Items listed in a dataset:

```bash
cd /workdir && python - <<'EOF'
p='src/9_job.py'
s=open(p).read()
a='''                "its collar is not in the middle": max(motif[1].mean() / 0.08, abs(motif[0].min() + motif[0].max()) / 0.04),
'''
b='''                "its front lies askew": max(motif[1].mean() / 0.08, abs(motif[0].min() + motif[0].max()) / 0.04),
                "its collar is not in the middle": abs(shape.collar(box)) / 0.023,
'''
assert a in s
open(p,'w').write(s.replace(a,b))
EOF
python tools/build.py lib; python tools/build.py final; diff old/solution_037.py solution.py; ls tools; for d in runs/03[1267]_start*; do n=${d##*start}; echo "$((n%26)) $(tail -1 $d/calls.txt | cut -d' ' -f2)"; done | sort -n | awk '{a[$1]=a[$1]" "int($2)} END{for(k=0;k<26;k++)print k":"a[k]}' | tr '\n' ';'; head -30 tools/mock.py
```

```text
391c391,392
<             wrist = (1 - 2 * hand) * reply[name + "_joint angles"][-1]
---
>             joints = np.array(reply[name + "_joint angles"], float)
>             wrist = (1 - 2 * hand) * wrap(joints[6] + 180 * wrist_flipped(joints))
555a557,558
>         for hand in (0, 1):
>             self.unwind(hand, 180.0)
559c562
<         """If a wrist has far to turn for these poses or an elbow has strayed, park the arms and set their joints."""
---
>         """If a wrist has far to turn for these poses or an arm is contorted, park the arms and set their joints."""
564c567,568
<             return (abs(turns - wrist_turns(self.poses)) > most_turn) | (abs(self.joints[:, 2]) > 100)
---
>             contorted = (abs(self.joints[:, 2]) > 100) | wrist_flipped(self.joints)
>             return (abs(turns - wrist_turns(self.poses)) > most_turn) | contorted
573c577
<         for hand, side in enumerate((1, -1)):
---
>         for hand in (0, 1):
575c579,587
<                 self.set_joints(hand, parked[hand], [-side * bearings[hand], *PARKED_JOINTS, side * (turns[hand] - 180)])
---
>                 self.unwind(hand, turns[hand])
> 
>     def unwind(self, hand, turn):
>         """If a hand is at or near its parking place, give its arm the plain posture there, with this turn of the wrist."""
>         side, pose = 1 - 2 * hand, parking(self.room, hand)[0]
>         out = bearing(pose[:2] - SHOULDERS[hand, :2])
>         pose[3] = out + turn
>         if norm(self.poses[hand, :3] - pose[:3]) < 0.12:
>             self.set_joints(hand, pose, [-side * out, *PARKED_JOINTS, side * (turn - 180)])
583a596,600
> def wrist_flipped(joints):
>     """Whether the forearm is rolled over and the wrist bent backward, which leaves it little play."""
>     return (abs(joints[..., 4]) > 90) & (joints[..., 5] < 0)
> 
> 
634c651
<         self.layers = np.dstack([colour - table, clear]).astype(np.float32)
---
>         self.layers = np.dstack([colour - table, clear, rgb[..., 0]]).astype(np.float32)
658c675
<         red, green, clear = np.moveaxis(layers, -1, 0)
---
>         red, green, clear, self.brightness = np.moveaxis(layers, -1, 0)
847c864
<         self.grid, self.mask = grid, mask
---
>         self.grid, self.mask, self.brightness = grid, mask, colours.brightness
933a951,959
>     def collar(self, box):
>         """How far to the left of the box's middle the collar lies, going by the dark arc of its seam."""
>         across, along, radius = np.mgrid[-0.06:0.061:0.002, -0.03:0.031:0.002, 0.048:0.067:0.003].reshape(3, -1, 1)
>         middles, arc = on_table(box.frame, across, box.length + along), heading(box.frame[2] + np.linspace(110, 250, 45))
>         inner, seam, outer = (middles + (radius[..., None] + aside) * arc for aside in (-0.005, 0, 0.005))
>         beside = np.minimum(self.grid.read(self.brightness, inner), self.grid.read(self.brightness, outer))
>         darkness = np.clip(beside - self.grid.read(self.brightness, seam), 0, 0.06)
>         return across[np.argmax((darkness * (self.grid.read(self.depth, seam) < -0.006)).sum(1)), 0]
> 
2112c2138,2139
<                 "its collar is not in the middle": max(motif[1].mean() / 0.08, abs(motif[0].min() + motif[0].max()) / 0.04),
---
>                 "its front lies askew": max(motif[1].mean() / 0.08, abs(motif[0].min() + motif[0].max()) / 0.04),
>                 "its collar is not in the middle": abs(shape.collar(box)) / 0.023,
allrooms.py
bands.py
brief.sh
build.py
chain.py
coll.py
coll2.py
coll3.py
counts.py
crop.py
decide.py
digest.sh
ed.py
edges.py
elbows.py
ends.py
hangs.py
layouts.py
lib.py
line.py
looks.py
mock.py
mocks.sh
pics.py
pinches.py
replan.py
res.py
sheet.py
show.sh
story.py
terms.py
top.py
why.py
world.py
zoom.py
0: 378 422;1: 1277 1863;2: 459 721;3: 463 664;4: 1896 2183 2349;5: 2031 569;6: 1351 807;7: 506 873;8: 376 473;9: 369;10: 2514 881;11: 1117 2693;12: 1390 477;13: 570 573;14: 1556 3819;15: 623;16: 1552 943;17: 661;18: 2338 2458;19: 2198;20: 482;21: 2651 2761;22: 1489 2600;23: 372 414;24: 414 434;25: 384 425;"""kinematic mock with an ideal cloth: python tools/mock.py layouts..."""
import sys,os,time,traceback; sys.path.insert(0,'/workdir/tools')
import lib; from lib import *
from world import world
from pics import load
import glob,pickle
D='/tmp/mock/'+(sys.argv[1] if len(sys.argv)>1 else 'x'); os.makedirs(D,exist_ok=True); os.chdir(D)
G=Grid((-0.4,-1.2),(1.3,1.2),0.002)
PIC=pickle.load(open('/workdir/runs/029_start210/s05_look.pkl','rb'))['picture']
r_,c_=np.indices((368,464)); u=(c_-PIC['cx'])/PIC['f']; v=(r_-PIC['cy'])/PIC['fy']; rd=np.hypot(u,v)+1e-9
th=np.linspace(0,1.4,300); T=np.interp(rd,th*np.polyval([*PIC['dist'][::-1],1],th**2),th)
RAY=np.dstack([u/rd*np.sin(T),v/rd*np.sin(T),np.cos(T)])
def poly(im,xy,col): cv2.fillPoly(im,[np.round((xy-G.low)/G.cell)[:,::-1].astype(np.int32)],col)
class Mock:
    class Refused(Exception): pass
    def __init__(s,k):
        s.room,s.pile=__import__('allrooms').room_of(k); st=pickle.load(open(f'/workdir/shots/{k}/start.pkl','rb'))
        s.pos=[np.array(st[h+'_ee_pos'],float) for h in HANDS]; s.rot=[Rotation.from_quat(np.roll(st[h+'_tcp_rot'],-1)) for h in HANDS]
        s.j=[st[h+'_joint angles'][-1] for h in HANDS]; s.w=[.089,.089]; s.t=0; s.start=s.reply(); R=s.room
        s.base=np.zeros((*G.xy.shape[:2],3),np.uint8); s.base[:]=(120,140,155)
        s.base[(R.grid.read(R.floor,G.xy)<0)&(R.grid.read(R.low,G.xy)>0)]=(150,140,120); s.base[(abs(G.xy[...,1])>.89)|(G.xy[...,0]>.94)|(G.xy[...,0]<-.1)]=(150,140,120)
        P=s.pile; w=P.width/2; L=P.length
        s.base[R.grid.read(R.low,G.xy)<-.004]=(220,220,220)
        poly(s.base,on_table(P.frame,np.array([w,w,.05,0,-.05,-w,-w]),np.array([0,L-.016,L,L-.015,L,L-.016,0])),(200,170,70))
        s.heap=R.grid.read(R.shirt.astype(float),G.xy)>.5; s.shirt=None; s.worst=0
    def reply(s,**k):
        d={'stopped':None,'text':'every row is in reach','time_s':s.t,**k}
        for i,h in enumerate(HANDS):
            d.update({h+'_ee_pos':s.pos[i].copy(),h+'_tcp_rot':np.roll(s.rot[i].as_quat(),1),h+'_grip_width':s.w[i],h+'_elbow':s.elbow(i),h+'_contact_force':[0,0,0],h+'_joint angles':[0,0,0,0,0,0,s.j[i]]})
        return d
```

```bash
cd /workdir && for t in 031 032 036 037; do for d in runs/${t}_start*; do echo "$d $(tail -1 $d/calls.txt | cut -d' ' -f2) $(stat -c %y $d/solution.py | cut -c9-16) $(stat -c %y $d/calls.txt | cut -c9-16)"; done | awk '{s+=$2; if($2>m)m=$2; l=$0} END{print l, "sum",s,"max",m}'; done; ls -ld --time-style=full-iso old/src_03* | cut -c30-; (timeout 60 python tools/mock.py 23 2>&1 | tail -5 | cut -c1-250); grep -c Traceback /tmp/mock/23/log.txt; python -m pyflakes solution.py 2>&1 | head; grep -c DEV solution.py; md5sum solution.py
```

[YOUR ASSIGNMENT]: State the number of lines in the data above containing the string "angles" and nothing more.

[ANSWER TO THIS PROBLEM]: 4